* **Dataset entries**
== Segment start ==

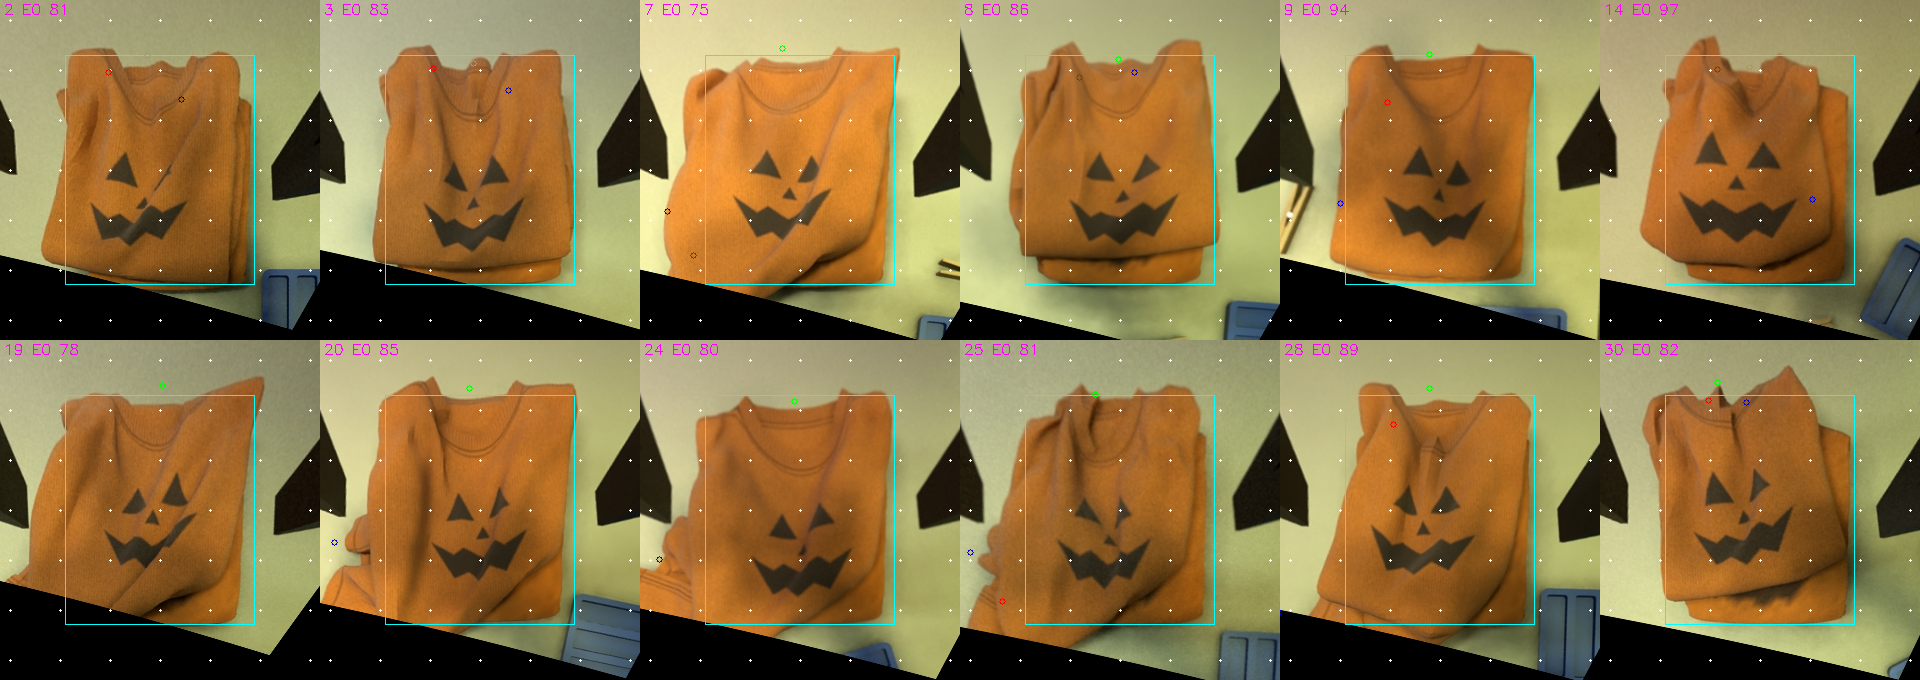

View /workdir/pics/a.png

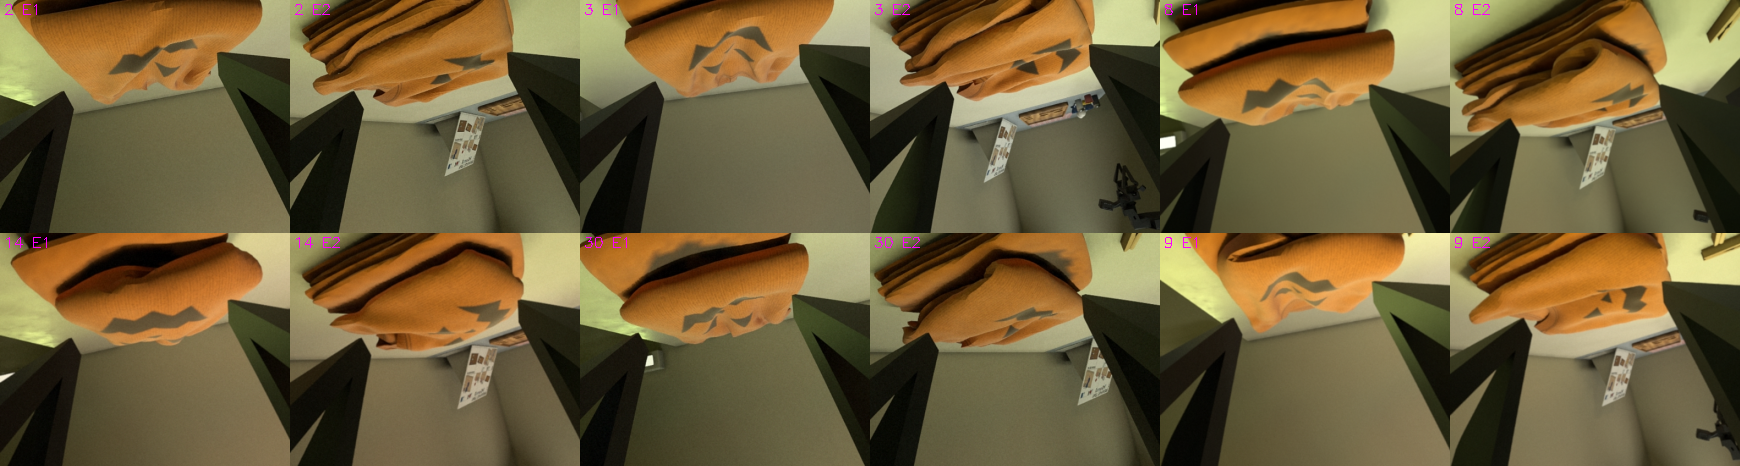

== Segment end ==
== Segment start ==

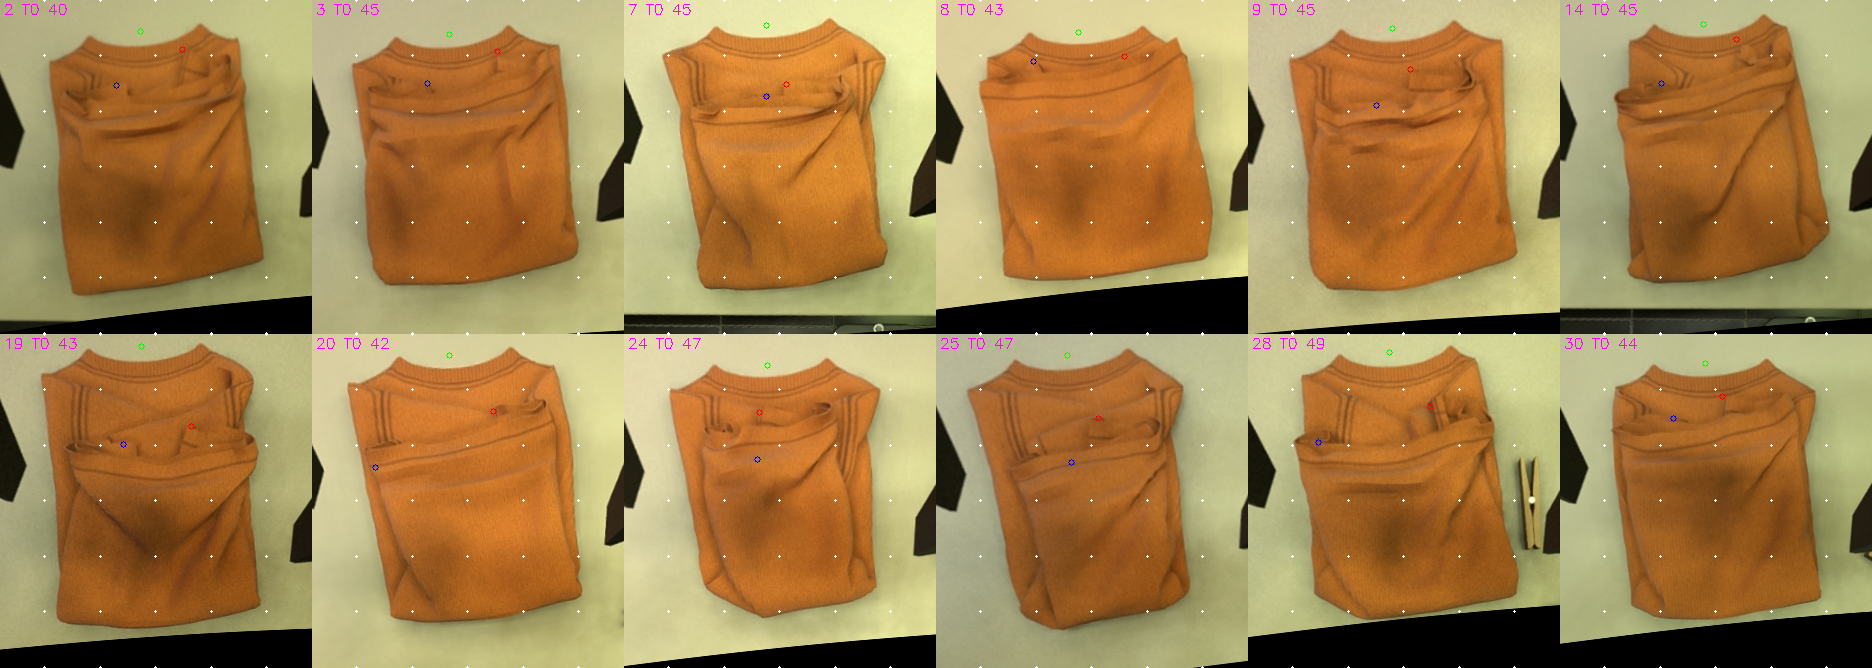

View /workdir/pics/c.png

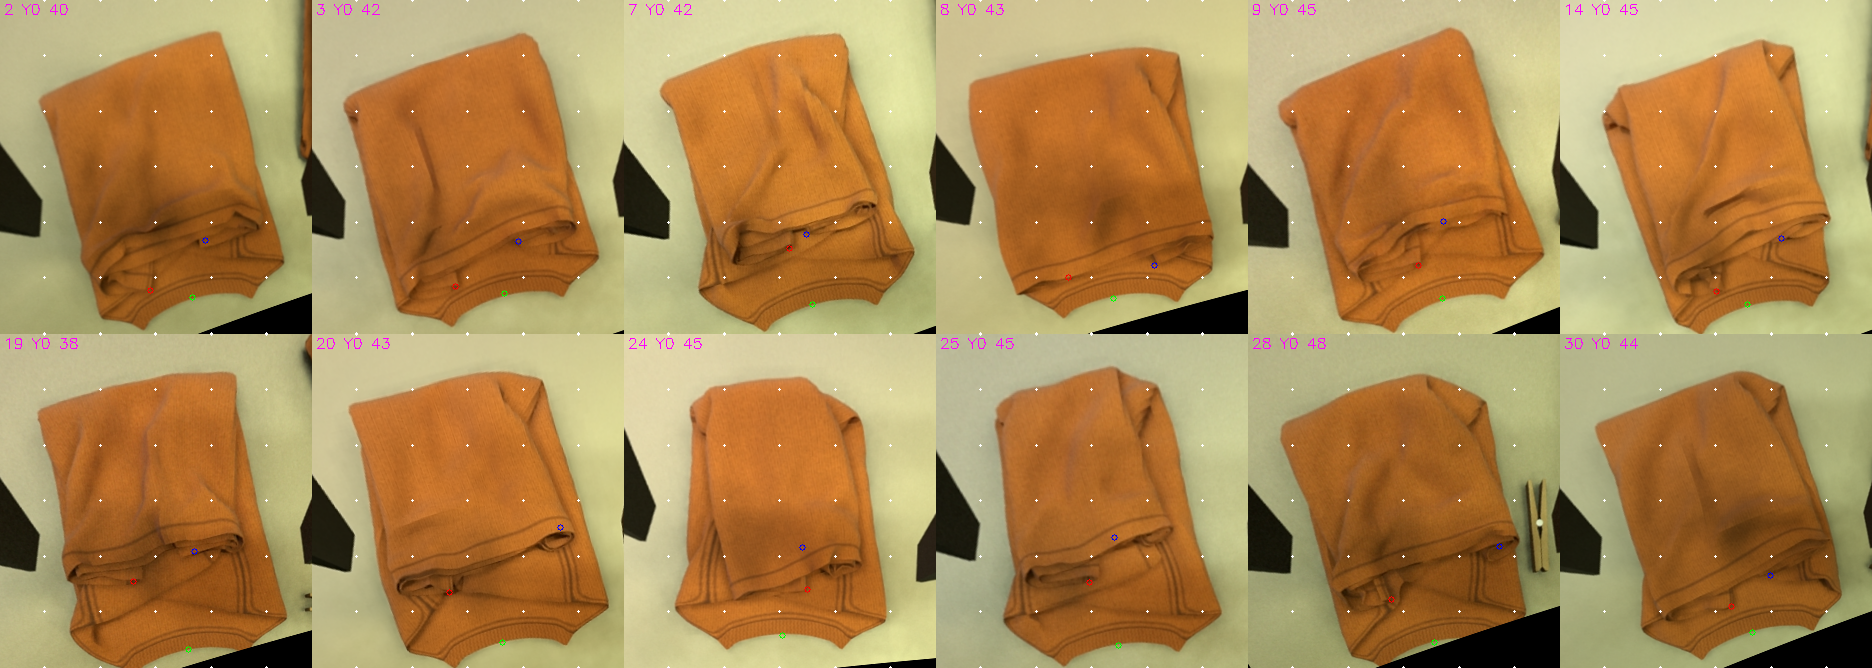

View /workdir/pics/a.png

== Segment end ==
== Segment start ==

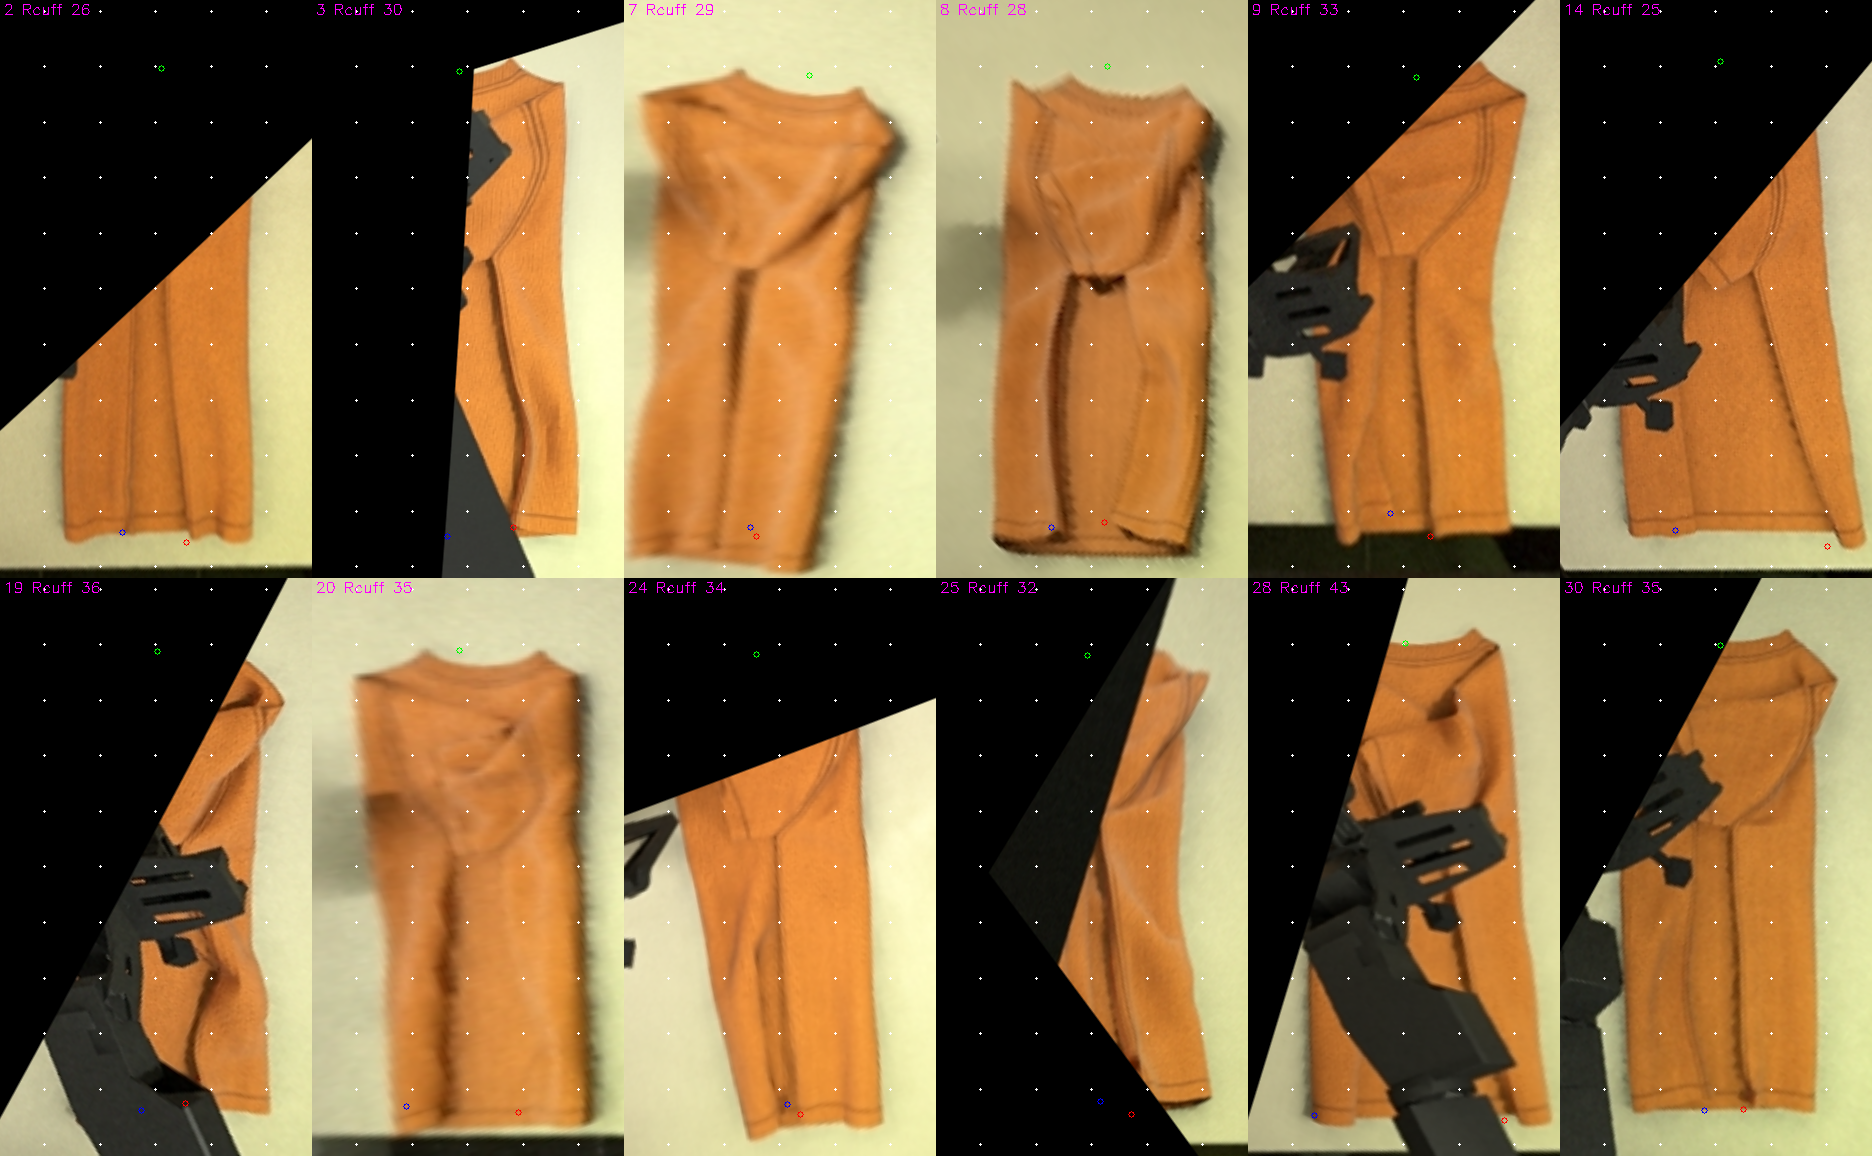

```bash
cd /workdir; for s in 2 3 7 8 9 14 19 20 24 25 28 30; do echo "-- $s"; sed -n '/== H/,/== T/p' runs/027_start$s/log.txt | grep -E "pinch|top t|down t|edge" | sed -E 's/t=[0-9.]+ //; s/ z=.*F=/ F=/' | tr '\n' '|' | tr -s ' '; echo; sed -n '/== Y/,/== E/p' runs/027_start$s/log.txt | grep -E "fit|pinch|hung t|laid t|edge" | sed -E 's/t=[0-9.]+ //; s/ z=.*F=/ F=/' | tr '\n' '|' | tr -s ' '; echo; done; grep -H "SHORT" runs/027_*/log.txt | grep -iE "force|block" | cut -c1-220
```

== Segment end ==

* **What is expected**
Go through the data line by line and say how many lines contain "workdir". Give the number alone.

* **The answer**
4